After much debate and an outrageous amount of half-truths from opponents of wind energy, the Legislature wisely decided not to turn away from the promise of clean energy. Instead, it elected to take a step back and study the issue.

It remains to be seen whether that approach will result in the generation of substantially more wind energy in Vermont. But any company thinking of building a wind farm here will, regrettably, need to think twice. The atmosphere has been poisoned by a fear-driven opposition that has caught the ear of many senators (though thankfully few House members).

The state came up short on another essential environmental issue: The budget bill provided little funding for winterization and other energy conservation measures.

There’s a broad consensus that conservation is the first step in reducing climate change. But the Legislature failed to find funding to help needy Vermonters weatherize their homes this year, and conservation remains the forgotten stepchild.

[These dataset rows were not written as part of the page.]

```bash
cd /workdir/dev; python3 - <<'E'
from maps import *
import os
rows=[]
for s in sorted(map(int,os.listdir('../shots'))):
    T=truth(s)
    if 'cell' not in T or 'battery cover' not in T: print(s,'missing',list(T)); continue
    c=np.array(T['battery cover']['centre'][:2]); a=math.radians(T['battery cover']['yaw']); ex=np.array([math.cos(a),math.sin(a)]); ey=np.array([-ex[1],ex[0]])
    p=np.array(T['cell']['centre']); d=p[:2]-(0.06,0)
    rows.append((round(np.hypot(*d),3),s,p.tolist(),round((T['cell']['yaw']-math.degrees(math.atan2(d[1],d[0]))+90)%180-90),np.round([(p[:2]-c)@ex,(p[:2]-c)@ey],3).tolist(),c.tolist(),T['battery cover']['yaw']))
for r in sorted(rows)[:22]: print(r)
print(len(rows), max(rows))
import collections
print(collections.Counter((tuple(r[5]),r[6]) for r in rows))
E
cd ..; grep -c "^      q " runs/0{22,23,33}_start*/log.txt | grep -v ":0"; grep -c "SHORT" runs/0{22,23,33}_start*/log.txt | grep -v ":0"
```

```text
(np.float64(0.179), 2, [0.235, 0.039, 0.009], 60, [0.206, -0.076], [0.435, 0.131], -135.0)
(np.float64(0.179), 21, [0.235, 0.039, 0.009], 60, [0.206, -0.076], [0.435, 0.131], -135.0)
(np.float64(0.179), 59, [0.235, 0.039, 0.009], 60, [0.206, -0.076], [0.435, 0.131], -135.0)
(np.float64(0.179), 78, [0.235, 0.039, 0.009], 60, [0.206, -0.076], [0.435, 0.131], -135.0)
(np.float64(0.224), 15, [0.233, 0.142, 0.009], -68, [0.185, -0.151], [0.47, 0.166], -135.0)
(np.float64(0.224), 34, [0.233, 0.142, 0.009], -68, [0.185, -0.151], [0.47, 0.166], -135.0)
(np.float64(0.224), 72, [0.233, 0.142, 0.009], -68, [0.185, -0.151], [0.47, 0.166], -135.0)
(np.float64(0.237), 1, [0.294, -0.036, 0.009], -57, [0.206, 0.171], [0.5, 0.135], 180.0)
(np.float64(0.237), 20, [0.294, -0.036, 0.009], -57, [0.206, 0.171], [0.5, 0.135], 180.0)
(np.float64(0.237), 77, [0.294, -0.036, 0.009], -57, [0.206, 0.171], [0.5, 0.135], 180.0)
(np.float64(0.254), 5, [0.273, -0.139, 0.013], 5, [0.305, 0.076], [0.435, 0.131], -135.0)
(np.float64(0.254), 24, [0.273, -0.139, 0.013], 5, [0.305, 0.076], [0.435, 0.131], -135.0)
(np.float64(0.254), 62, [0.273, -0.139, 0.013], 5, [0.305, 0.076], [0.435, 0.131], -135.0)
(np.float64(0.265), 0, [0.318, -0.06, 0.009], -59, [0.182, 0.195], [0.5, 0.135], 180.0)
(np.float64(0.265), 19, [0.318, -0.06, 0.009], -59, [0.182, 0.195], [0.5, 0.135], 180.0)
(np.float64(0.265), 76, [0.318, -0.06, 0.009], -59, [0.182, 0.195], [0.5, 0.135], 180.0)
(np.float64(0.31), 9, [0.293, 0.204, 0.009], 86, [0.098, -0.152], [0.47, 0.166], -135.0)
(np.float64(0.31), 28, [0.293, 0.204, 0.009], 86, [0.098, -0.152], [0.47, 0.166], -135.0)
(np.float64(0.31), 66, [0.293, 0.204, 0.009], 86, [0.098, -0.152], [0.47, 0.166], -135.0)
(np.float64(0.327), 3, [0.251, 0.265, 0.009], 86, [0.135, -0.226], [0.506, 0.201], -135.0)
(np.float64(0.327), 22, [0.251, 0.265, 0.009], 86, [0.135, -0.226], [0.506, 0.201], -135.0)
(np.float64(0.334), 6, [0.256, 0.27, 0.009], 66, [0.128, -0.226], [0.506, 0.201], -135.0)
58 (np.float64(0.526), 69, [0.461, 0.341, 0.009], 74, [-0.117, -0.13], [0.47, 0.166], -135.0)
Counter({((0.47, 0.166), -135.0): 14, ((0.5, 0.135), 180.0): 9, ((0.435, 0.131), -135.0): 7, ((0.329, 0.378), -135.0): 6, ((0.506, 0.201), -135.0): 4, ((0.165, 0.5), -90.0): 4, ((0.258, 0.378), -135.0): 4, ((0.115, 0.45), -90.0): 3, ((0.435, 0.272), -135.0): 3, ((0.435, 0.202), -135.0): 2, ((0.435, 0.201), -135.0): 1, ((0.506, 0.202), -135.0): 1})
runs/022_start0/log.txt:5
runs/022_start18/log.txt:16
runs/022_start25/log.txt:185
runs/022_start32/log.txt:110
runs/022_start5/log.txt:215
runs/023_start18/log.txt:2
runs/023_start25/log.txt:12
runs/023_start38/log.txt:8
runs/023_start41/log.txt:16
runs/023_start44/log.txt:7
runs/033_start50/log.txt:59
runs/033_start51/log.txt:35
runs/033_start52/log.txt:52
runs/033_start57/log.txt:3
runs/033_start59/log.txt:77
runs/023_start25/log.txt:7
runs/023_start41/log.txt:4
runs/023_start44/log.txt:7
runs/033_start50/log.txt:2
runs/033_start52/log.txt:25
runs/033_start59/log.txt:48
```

In a nicely reported article Audrey Clark article on VtDigger.com, Chris Killian, director of the Conservation Law Foundation, articulated how our political leaders came up short on support for weatherizing Vermont homes:

“I think there’s a broad recognition that we need to tighten up our building stock dramatically in order to reduce our greenhouse gas footprint associated with heating and cooling,” Killian said. “The most logical revenue stream would be a surcharge on fuels. But because our legislators and our governor are not willing to press hard to create a revenue stream based on a fuels surcharge, to fund a central program that would implement building efficiency measures to reduce that greenhouse gas footprint, we do not have a meaningful program in the state.”

On the always contentious issue of taxation, the focus this year was not on education funding but on the income tax.

Democratic Party leaders in both houses were poised to pass legislation that would have lowered income taxes for the overwhelming majority of Vermonters, while raising taxes on a small, wealthy minority.

But that promising possibility to make the tax code more progressive vanished like a May snowfall, in the face of “I’ll jump out of a building” opposition from Gov. Shumlin.

And so it was that the two certainties — death (with dignity) and taxes stole the show.